In case you somehow missed the first Ant-Man movie or Captain America: Civil War, let’s have a brief refresher! Ant-Man is Scott Lang, played by Paul Rudd. In the original movie he was a former engineer-turned-thief who stole the Ant-Man suit, ends up meeting the suit’s creator, Hank Pym, and becomes tasked with stealing the Yellowjacket back from Pym’s former protege, Darren Cross. Things go well, which brings us to Ant-Man and the Wasp, where Lang is Ant-Man and Pym’s daughter, Hope, uses her father’s new Wasp suit. Hijinks ensue, as the duo attempts to save Janet Van Dyne, Hank’s wife and Hope’s mother, from the quantum realm.

Now, Ant-Man and the Wasp is still a very dramatic movie with some serious moments. I do not want to give the impression that it is all goofiness. But, there is a substantial amount of silliness here. Lang is a hilarious guy with the sorts of observations you would expect from someone who is not familiar with the scientific or super hero worlds. Since he is on house arrest after the events of Captain America: Civil War, a giant ant is used as a decoy to help get around the limitations of the ankle bracelet and not offer any hints that he is helping Wasp and her father with a rescue operation. It is one of the most lighthearted films in the Marvel Cinematic Universe.

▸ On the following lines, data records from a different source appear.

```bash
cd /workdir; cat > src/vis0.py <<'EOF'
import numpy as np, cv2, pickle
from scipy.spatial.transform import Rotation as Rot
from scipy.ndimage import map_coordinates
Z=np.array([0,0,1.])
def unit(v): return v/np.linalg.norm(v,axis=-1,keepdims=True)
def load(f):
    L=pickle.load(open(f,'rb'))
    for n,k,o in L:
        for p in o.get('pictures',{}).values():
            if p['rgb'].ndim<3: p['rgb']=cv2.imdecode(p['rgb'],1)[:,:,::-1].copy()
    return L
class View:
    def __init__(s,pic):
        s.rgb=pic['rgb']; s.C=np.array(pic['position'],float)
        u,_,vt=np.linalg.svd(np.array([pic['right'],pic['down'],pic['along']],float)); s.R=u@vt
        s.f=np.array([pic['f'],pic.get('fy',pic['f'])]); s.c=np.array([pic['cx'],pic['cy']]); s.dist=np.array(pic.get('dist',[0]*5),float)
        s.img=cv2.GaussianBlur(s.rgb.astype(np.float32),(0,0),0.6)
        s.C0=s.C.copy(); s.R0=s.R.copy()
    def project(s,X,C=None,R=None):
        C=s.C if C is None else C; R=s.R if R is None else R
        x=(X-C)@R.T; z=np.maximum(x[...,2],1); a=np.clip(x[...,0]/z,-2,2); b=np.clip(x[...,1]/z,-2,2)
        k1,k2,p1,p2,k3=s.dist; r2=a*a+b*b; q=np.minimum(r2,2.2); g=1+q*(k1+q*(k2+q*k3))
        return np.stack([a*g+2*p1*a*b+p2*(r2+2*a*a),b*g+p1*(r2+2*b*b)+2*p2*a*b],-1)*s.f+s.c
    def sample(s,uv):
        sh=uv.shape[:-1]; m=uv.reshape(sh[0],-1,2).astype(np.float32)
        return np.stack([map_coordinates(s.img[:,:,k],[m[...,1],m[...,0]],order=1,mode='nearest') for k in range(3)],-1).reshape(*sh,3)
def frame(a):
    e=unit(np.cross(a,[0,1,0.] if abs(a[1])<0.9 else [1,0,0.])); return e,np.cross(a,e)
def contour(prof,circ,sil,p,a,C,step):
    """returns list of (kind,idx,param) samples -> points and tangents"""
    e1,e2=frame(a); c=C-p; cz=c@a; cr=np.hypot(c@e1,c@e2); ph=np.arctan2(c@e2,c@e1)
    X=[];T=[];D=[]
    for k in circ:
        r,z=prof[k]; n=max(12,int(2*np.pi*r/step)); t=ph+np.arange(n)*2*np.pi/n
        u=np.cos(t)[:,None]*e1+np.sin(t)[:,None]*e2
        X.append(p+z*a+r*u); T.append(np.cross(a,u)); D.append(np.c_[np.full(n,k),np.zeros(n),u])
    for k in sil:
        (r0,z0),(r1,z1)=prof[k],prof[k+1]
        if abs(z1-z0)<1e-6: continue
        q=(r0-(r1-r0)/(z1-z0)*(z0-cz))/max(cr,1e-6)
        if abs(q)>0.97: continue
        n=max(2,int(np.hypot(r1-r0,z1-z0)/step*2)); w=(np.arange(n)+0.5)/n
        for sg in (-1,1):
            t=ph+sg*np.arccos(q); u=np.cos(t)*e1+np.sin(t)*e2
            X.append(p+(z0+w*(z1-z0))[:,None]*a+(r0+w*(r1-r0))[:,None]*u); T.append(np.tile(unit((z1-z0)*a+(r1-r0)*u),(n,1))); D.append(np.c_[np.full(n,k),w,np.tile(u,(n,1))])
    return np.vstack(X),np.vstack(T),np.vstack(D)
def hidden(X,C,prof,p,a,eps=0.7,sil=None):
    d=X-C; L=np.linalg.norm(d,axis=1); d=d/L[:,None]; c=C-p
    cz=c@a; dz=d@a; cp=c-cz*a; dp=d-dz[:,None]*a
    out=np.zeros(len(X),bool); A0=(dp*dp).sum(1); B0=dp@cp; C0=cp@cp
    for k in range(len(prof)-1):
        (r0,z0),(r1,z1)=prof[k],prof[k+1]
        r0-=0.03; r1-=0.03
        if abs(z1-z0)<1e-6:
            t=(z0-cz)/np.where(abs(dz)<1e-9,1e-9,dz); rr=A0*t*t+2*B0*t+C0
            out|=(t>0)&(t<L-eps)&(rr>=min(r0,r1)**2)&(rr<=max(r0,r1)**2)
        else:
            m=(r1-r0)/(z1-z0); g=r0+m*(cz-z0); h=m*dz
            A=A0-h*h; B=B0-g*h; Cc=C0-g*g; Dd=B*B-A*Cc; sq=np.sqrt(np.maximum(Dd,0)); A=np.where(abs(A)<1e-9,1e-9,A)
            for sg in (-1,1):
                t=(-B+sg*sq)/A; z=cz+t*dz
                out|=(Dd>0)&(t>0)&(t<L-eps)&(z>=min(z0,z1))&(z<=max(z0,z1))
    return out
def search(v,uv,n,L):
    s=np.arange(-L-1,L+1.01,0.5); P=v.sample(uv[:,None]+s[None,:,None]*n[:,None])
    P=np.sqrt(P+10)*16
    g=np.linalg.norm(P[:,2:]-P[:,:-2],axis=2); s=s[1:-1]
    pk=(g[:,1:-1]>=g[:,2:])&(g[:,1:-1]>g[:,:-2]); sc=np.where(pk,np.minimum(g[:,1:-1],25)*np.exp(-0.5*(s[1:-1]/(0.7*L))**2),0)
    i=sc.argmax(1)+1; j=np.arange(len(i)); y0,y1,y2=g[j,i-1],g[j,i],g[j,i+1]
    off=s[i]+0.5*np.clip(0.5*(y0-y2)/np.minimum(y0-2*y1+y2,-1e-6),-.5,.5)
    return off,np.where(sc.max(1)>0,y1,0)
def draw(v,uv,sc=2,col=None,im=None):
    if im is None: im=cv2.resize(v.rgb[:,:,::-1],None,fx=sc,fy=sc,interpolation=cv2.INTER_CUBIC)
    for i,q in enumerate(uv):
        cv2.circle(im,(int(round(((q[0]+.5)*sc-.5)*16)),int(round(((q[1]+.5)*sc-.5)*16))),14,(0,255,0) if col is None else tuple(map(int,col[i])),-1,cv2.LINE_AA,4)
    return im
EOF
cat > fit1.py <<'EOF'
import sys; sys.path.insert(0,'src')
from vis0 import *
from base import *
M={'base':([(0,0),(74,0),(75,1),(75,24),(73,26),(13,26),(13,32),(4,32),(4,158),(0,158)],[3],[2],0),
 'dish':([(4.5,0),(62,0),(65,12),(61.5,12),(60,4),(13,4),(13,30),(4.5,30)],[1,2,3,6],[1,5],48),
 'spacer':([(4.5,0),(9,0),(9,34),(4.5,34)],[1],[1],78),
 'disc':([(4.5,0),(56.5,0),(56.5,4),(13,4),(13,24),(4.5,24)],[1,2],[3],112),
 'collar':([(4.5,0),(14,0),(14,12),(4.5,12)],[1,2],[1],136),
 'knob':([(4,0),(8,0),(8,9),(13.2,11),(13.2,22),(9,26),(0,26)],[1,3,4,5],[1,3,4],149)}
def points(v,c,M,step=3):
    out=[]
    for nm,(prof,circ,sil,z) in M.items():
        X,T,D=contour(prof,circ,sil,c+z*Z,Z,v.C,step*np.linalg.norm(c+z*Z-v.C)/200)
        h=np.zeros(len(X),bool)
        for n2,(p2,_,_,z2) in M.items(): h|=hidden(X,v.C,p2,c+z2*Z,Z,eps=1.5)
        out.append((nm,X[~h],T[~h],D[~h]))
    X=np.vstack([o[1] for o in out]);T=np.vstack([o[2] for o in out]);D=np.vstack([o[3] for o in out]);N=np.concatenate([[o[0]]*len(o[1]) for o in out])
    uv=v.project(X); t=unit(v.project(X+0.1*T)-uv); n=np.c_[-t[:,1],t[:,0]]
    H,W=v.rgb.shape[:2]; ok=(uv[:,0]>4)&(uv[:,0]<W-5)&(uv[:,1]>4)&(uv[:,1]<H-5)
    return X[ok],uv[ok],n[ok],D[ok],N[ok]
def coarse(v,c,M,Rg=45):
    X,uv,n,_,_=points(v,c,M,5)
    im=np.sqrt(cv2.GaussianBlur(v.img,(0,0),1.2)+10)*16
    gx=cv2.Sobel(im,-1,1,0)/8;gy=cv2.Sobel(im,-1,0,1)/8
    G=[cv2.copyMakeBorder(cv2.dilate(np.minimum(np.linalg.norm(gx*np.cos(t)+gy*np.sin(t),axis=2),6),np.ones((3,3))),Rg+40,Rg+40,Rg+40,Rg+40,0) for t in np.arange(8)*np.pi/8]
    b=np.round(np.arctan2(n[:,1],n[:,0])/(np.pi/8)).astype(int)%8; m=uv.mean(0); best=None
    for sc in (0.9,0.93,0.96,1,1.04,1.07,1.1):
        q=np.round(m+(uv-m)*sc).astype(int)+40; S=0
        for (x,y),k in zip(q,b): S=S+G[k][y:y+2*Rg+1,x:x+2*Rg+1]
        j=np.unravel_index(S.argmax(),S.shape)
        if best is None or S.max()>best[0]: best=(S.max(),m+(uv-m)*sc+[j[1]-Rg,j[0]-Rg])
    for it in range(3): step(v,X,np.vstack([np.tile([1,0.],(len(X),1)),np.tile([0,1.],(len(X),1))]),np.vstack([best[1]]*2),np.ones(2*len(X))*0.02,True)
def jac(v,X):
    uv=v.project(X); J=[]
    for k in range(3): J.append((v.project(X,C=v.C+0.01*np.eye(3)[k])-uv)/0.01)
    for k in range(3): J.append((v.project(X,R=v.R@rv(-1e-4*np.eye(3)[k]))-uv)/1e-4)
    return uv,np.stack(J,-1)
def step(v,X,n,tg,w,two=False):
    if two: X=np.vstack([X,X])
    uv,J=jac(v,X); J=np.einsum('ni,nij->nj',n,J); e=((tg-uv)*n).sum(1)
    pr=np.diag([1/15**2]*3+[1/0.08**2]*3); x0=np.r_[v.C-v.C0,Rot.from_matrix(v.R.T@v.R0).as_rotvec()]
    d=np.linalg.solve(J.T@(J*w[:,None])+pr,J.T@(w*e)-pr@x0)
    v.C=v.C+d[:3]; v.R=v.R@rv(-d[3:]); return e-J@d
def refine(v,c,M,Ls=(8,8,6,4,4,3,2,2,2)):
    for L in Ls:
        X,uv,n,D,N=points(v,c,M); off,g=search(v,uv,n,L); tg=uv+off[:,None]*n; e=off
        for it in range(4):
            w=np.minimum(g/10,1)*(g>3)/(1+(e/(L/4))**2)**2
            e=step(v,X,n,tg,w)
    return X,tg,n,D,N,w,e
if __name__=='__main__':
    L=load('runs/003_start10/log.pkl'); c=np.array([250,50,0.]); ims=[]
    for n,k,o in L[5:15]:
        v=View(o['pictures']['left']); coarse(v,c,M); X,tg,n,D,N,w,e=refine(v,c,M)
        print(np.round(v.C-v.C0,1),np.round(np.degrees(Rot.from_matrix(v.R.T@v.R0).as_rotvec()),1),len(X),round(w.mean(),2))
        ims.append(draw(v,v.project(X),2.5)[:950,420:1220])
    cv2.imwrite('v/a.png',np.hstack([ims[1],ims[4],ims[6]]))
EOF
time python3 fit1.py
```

Which is exactly what we need, considering the place Luke Cage is in by the end of his second season, what is going on as Daredevil season 3 is about to begin, and what we had to deal with in Avengers: Infinity War.

It is also important, because it provides hope for what could happen in the fourth Avengers movie. Infinity War left off on a major cliffhanger. What we see in one of Ant-Man and the Wasp’s after-credit stingers shows that the events of this movie happened during the events of that one. We have an idea of who from the Ant-Man series of movies will be present in the fourth Avengers movie to aid in setting things right. There is a measure of hope that comes from this movie, befitting its optimistic and lighthearted nature. It is informative, but presents its situation and experiences in a way where the audience is not weighed down. We can identify and laugh along with Lang. Even if things are grim, the nature of Ant-Man’s world offers a reassurance that everything will be all right.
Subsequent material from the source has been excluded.